On strong Euler-homogeneity and Saito-holonomicity for complex hypersurfaces. Applications to a conjecture on free divisors
Abraham del Valle Rodríguez
TL;DR
The article develops a framework linking strong Euler-homogeneity, Saito-holonomicity, and the Logarithmic Comparison Theorem (LCT) through Fitting ideals of Jacobian- and logarithmic-derivation modules. It extends these criteria to formal power series and uses them to establish new cases where LCT implies strong Euler-homogeneity for free divisors, including when SEH holds off a discrete set, for weak Koszul-free divisors, and in dimension four, aided by a formal intrinsic structure theorem. It also analyzes linear free divisors, providing a higher-dimensional counterexample to LCT, symmetry of the $b$-function, and a targeted result showing LCT implies SEH for linear divisors in dimension five, together with dimensional-induction implications. Overall, the work strengthens the connections between LCT, Euler-homogeneity, and Saito-holonomicity via a rigorous algebraic framework and a formal–analytic bridge, advancing understanding of conjectures on free divisors.
Abstract
We first develop some criteria for a general divisor to be strongly Euler-homogeneous in terms of the Fitting ideals of certain modules. We also study new variants of Saito-holonomicity, generalizing Koszul-free type properties and characterizing them in terms of the same Fitting ideals.

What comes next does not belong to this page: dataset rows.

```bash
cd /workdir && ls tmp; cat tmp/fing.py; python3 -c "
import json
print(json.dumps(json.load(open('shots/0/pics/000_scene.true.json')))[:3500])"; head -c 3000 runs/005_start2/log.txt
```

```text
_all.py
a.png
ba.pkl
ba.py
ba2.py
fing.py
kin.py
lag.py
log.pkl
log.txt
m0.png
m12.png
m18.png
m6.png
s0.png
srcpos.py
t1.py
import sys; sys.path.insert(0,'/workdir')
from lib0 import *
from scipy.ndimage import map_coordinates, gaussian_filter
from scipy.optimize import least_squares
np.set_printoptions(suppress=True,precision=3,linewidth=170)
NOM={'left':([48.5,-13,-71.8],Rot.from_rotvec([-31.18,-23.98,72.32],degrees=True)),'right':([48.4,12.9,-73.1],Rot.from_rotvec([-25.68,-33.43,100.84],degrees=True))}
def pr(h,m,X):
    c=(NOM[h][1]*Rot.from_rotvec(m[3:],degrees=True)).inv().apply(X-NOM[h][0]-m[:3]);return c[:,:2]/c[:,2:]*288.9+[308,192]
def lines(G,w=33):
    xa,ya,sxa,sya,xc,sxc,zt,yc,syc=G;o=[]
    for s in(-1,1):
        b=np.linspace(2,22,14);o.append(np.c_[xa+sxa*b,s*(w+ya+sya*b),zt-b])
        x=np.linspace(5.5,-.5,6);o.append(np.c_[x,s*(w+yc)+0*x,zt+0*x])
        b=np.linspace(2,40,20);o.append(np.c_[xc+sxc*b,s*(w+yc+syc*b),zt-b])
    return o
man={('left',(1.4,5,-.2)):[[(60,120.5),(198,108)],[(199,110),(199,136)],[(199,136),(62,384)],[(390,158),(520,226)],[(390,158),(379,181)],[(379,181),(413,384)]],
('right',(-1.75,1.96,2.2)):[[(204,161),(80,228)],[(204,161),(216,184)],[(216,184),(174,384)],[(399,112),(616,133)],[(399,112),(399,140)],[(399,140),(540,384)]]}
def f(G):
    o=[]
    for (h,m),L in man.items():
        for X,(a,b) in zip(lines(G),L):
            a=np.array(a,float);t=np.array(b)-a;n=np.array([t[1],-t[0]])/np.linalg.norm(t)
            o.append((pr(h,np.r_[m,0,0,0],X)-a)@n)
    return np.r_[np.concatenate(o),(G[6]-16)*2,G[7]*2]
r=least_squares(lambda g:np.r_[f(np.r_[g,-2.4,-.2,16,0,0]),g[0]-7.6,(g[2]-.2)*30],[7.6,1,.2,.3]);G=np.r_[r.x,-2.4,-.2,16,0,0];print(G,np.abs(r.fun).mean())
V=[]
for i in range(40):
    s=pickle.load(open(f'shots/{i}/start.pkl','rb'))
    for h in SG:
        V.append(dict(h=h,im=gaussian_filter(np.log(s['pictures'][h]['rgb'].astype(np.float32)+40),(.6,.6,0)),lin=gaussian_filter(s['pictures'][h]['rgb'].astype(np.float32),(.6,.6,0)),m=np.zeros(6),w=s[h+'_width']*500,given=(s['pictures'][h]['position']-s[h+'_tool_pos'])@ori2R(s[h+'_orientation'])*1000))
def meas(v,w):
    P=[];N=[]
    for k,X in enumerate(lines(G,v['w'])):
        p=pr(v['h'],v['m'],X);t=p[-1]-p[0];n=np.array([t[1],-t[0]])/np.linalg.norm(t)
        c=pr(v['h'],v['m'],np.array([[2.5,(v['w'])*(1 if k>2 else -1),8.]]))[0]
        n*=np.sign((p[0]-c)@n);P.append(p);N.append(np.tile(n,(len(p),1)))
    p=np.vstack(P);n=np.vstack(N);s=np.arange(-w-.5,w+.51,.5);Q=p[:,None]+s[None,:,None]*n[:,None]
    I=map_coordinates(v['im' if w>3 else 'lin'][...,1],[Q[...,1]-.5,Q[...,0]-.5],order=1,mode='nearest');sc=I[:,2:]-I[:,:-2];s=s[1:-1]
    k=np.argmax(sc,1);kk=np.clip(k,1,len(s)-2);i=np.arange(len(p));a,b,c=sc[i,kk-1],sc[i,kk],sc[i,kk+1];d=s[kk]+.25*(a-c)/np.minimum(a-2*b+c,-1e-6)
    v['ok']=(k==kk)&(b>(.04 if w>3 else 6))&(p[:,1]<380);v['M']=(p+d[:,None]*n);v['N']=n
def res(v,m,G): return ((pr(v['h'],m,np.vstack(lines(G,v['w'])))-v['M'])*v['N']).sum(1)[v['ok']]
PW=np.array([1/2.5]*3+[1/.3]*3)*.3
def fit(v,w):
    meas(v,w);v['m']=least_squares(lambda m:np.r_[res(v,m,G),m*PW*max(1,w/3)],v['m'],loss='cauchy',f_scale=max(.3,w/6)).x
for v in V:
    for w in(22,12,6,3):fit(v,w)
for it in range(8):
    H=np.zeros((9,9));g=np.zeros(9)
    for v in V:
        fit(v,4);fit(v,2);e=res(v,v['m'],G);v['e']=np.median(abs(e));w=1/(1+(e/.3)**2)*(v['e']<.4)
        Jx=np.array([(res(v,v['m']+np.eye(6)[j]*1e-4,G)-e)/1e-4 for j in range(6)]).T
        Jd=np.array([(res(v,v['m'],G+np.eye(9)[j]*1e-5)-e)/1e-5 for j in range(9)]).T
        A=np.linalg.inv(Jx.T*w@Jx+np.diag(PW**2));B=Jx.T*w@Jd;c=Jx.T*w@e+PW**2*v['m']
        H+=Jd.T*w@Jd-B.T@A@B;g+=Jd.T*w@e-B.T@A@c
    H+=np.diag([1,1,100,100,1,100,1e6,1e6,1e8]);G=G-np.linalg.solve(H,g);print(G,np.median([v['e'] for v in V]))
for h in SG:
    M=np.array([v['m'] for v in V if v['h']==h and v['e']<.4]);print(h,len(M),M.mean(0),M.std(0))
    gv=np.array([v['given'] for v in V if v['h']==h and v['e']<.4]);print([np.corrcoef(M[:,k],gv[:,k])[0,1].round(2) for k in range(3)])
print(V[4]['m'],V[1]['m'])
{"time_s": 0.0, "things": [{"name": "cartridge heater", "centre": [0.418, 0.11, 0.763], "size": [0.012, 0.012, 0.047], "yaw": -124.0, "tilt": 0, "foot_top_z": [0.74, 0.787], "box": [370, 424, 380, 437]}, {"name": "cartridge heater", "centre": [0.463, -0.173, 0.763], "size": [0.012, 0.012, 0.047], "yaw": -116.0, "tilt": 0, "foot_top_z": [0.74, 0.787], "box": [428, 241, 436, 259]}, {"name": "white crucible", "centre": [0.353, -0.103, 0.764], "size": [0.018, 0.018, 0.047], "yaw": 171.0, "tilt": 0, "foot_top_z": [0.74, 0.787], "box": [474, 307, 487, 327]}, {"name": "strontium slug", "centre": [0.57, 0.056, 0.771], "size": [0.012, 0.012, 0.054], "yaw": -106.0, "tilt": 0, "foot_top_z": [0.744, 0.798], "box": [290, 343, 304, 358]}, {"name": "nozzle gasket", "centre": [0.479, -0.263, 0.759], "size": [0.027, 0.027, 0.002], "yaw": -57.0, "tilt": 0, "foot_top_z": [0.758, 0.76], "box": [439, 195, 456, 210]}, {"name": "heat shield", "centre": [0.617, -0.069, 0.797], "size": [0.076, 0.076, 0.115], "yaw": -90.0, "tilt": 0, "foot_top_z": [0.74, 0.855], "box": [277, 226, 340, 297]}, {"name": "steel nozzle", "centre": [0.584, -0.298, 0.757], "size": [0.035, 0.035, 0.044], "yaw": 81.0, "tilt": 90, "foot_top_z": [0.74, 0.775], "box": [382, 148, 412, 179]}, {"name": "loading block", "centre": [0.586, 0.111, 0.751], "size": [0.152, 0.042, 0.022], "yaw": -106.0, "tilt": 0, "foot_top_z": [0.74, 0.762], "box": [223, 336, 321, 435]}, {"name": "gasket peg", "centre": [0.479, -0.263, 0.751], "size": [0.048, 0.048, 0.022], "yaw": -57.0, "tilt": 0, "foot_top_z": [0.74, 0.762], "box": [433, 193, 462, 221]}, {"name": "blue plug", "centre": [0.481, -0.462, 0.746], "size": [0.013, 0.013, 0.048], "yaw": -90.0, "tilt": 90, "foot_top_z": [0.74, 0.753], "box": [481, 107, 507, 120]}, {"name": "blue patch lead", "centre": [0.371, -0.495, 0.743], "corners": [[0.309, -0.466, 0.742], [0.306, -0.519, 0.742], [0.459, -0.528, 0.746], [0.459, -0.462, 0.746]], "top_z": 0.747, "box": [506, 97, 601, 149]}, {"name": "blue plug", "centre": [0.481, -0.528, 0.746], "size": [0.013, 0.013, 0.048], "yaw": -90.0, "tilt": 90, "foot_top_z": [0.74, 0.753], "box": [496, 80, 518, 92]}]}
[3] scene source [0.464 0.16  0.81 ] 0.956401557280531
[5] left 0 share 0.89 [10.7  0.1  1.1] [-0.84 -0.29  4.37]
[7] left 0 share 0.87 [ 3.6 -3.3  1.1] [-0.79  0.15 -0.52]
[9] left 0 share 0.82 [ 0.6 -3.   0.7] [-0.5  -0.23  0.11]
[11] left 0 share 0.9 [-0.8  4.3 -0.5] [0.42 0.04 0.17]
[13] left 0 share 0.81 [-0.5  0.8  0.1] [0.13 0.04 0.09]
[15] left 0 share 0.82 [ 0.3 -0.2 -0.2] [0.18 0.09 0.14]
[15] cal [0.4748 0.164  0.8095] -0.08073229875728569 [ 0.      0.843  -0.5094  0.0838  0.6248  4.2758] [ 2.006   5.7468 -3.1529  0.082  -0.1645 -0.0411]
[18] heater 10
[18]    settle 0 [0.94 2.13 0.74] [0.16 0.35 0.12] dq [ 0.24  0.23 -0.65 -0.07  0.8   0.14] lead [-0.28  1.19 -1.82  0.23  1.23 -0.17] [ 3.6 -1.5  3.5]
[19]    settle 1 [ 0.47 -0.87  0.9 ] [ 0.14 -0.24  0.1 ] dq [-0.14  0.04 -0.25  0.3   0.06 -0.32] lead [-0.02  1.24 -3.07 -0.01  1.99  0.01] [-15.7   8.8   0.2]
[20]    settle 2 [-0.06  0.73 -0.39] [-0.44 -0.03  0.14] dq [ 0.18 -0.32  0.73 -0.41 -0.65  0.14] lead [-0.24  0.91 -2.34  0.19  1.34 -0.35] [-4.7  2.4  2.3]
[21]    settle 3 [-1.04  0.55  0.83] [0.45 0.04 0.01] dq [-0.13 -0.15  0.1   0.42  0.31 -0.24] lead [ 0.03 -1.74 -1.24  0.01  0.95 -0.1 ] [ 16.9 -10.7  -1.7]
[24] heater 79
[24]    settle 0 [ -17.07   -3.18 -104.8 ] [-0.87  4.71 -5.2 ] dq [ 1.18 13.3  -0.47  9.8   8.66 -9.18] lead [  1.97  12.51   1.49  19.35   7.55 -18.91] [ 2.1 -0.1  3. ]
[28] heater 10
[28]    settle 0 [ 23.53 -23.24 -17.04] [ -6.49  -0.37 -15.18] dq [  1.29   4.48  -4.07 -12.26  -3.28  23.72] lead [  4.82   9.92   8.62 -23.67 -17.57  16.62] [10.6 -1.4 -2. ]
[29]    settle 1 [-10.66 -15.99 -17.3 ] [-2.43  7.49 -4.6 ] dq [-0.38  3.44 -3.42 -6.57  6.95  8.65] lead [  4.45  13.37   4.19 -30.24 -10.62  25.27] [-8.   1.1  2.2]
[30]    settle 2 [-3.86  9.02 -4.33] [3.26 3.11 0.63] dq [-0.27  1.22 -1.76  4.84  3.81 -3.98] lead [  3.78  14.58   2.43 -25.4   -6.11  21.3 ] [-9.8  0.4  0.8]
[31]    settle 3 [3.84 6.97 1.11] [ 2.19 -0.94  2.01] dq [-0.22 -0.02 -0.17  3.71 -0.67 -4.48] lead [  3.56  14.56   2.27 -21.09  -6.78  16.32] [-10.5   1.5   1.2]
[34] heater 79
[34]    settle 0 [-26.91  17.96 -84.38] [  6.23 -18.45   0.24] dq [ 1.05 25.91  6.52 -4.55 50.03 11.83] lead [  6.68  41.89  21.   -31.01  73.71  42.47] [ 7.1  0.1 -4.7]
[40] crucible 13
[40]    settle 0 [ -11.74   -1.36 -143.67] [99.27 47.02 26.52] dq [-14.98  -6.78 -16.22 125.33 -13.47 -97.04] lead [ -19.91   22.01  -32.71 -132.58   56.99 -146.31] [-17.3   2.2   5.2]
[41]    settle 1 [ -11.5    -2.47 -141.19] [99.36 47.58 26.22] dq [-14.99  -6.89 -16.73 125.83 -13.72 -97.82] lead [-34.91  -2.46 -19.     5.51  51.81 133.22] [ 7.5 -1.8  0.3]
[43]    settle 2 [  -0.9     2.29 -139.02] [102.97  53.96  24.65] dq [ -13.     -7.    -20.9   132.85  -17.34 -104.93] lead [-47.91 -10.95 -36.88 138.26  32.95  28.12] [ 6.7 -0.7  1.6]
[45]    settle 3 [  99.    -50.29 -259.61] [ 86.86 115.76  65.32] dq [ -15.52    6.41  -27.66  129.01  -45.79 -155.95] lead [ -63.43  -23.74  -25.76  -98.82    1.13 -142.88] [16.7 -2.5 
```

Thanks to these advances, we are able to make progress in the understanding of a conjecture from 2002: a free divisor satisfying the Logarithmic Comparison Theorem (LCT) must be strongly Euler-homogeneous. Previously, it was known to be true only for ambient dimension $n \leq 3$ or assuming Koszul-freeness. We prove it in the following new cases: assuming strong Euler-homogeneity outside a discrete set of points; assuming the divisor is weakly Koszul-free; for $n=4$; for linear free divisors in $n=5$. Finally, we refute a conjecture stating that all linear free divisors satisfy LCT, are strongly Euler-homogeneous and have $b$-functions with symmetric roots about $-1$.